Ritorno a Tor Vergata
L'ampio lembo di periferia di Tor Vergata, percorso da prati, rotatorie e strade che corrono verso il fondale azzurro dei Castelli Romani, è stato già protagonista di un evento che oggi i ragazzi di ieri ricordano con intensità incancellabile. Erano i giorni dal 15 al 19 agosto del 2000. Papa san Giovanni Paolo II incontrò qui due milioni di giovani in occasione della XV Giornata Mondiale della Gioventù nel corso dell'anno giubilare dedicato al bimillenario della nascita di Cristo. Una distesa brulicante di volti, voci e colori ricoprivano la piana di Tor Vergata e sembrava non finire mai.

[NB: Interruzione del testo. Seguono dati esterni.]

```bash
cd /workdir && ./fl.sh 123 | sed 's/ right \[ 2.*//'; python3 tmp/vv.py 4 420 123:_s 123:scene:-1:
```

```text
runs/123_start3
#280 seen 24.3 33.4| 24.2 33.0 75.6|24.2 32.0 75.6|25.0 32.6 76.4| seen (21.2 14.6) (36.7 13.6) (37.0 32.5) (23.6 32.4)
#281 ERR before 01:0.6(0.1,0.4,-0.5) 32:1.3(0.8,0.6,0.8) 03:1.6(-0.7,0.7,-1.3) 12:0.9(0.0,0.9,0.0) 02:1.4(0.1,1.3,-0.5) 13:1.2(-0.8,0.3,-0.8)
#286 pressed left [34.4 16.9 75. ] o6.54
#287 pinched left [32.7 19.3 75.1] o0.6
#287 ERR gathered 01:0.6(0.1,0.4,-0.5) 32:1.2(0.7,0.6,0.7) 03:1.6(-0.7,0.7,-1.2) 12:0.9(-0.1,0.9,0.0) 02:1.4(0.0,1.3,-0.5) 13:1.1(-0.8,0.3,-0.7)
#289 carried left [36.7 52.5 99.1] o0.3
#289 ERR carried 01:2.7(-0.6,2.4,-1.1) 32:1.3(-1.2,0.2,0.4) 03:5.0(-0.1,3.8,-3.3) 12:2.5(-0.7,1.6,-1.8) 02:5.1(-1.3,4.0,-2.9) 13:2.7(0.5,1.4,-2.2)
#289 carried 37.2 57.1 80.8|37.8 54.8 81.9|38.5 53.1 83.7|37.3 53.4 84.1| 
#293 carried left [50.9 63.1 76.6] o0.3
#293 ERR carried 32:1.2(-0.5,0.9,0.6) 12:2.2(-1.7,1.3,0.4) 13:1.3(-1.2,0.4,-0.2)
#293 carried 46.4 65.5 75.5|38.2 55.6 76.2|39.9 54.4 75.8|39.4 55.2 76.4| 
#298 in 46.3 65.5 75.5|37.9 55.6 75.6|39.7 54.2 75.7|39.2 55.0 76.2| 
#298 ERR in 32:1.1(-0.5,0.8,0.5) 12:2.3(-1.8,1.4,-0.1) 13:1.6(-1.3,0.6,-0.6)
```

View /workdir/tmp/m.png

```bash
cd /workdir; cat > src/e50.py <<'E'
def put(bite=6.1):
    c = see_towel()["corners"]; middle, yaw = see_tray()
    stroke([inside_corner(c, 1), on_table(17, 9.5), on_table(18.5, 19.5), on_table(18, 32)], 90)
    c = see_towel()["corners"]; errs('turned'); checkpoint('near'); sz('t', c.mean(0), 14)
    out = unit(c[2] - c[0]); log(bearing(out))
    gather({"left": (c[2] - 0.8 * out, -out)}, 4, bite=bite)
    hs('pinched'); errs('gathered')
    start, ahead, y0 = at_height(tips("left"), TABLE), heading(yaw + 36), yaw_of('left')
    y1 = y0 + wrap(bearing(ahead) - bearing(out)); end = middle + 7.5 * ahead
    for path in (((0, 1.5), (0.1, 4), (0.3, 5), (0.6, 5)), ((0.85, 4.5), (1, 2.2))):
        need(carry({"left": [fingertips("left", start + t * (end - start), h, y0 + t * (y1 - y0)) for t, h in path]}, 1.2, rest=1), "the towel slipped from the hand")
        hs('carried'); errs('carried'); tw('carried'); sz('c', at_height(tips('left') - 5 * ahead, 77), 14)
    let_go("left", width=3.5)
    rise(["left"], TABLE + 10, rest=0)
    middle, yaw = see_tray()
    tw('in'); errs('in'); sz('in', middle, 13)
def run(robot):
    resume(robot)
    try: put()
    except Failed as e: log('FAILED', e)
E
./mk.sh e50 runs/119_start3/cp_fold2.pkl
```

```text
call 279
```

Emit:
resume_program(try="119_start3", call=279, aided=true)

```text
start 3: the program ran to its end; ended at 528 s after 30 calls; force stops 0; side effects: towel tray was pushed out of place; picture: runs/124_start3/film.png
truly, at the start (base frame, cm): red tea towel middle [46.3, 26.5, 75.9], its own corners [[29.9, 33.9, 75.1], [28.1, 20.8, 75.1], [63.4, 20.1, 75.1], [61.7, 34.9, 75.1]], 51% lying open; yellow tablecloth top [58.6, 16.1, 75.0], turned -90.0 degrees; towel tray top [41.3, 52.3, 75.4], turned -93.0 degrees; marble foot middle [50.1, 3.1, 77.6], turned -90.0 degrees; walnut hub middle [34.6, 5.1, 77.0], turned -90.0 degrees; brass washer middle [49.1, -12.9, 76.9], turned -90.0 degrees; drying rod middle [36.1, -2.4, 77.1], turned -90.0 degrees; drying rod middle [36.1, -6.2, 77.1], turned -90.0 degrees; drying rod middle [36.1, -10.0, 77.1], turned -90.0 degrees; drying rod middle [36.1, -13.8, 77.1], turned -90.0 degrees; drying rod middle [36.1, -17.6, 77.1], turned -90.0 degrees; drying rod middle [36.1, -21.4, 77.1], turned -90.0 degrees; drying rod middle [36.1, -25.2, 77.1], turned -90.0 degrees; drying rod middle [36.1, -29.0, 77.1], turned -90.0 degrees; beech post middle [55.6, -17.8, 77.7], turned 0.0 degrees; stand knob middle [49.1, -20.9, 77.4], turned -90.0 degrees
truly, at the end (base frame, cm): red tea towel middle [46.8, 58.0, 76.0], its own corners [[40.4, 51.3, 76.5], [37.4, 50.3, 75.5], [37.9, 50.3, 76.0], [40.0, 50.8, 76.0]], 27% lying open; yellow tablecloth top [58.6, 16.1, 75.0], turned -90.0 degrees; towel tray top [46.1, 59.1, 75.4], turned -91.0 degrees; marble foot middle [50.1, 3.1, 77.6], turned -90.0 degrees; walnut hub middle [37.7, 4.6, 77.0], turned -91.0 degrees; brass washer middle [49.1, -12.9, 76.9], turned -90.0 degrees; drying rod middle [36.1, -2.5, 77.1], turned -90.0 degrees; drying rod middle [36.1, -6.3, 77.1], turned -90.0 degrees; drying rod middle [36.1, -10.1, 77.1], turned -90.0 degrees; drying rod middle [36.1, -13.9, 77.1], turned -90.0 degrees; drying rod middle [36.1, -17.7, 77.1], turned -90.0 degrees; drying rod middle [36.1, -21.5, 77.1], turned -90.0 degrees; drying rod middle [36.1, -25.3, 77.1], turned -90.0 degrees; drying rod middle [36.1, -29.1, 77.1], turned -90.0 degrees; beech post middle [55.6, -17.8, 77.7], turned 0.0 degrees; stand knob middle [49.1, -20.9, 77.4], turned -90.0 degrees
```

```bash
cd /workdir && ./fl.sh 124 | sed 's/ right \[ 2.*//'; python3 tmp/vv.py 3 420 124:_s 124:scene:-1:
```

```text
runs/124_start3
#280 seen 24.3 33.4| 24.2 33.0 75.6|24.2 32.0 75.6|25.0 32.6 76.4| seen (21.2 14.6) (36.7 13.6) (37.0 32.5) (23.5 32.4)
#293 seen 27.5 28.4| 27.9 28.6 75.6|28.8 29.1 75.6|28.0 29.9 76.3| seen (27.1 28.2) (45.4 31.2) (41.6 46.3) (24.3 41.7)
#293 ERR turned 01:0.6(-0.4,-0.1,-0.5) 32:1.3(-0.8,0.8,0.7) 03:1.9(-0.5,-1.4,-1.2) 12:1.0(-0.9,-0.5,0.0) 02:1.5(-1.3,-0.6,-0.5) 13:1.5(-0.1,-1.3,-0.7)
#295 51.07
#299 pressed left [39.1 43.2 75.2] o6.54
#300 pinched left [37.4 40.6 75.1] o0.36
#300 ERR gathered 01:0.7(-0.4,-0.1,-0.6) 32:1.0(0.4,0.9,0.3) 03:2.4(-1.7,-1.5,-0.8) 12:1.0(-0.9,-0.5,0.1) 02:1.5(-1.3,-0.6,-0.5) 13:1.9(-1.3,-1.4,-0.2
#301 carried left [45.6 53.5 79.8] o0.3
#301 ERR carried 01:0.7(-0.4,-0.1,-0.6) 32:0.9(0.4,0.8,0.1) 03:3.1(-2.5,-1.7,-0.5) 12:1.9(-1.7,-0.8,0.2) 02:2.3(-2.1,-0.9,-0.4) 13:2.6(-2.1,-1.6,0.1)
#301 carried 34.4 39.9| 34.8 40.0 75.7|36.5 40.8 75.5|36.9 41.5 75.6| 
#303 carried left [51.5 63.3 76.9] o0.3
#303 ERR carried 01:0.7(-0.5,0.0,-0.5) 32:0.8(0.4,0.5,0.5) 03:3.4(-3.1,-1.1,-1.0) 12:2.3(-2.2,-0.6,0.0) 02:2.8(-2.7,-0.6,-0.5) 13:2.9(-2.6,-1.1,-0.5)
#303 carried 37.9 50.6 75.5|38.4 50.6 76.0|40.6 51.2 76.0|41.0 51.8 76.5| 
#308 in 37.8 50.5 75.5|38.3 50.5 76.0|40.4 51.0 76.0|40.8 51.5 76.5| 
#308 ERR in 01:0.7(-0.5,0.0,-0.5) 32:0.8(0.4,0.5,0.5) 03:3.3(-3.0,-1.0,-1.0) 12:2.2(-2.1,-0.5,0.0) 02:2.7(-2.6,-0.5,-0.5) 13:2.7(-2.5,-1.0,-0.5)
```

Tornare in questo luogo, a distanza di 25 anni, alla luce dei nostri tempi, riveste dunque un significato particolare, serve a dare respiro alla speranza e anche a interrogarci e riflettere sulle che il santo Papa polacco pronunciò allora durante la Veglia di preghiera: "...è difficile credere in un mondo così? Nel Duemila è difficile credere? Sì! È difficile. Non è il caso di nasconderlo. È difficile, ma con l'aiuto della grazia è possibile".